The hike is just a little over a mile, with different routes depending on the season. In winter, snowshoes are the preferred footwear when conditions are right. Schatz is like the alpha goat, leading a pack that includes Prunella, Bobette and her son Lafayette, with Moxie, Maxine and Emma Rose bringing up the rear. “They’re herd animals,” he says, “so they just all follow along”; 7-year-old Sadie assists, cautioning visitors not to touch the goats’ horns.

Goat milking is always part of the experience. “People are surprised and delighted how easy it is to milk an animal,” says Hathaway. “For however brief the time is they’re here, they’re forming a relationship with this animal and the natural world.”

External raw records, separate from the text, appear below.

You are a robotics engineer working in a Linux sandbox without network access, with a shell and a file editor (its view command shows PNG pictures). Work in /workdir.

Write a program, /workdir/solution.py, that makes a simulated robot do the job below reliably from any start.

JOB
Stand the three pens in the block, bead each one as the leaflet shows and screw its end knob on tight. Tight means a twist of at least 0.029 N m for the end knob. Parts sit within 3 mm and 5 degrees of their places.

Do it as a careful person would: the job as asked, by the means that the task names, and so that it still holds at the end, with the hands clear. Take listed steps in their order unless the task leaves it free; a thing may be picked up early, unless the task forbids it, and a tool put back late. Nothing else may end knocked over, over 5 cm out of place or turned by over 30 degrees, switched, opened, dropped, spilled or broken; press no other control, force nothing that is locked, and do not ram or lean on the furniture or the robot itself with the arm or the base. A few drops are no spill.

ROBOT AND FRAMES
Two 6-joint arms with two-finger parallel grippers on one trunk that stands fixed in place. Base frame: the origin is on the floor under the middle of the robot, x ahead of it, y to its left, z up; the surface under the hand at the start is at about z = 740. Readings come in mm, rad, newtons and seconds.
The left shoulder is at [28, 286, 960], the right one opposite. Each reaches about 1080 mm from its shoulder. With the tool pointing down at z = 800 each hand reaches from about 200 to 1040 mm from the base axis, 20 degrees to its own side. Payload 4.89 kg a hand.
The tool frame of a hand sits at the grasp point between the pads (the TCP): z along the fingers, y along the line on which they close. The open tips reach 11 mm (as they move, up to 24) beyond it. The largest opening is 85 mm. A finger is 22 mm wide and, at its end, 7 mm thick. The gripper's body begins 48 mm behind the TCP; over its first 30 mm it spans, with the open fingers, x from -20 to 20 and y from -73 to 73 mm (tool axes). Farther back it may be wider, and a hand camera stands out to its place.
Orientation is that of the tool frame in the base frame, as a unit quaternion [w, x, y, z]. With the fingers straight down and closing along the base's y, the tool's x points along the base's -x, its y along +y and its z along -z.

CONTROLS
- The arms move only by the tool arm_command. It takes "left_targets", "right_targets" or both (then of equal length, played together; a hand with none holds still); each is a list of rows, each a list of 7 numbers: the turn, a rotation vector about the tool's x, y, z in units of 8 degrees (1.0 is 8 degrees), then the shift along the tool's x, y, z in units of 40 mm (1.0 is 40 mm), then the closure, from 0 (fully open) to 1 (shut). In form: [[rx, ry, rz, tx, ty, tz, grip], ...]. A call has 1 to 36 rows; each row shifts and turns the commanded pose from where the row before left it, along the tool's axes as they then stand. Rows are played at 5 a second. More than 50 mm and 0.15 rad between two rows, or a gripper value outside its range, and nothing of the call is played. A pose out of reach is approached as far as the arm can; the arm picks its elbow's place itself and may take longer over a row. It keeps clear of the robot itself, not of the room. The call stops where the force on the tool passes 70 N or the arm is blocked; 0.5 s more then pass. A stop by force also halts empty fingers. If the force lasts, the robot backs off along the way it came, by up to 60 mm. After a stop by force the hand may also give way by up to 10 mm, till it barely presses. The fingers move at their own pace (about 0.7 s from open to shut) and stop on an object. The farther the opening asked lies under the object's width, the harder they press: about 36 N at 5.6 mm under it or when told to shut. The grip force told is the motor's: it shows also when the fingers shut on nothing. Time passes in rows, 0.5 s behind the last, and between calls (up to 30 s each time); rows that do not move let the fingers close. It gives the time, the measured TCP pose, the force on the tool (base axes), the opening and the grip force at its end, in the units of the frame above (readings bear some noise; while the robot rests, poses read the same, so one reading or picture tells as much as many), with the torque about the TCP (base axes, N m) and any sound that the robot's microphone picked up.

Thanksgiving at Ten Apple Farm is a favorite day for the family. “It’s the holiday that was made for us,” says Hathaway. The family raises their own turkey, and a couple more for friends. They’ll have at least 30 people join them for a feast, which might include masterpieces such as a three-course deconstructed turducken: “A chicken confit appetizer, smoked duck and roasted turkey,” Schatz explains. The rest is potluck, “but it’s really hard to get Margaret not to cook everything herself,” he adds.

Last year, while in the midst of finishing their second edition of The New Portland, Maine, Chef’s Table: Extraordinary Recipes from the Coast of Maine, a compendium of stories and recipes from local chefs, Thanksgiving guests were assigned dishes from the book to prepare, easing the recipe-testing burden.

“We’re at a transitional point now for the farm,” says Schatz. “Until recently, we’ve both had jobs off the farm, and the animals were a side hustle. We’re now trying to make it more full time, front and center.” This means more workshops, such as pickling and canning, and holiday baking in the charming kitchen, as well as a fuller schedule of goat hiking.

“Like the Year of the Goat, we’ll give it a whirl and see how it goes,” says Schatz. “We do it because we love it and we love sharing it,” adds Hathaway.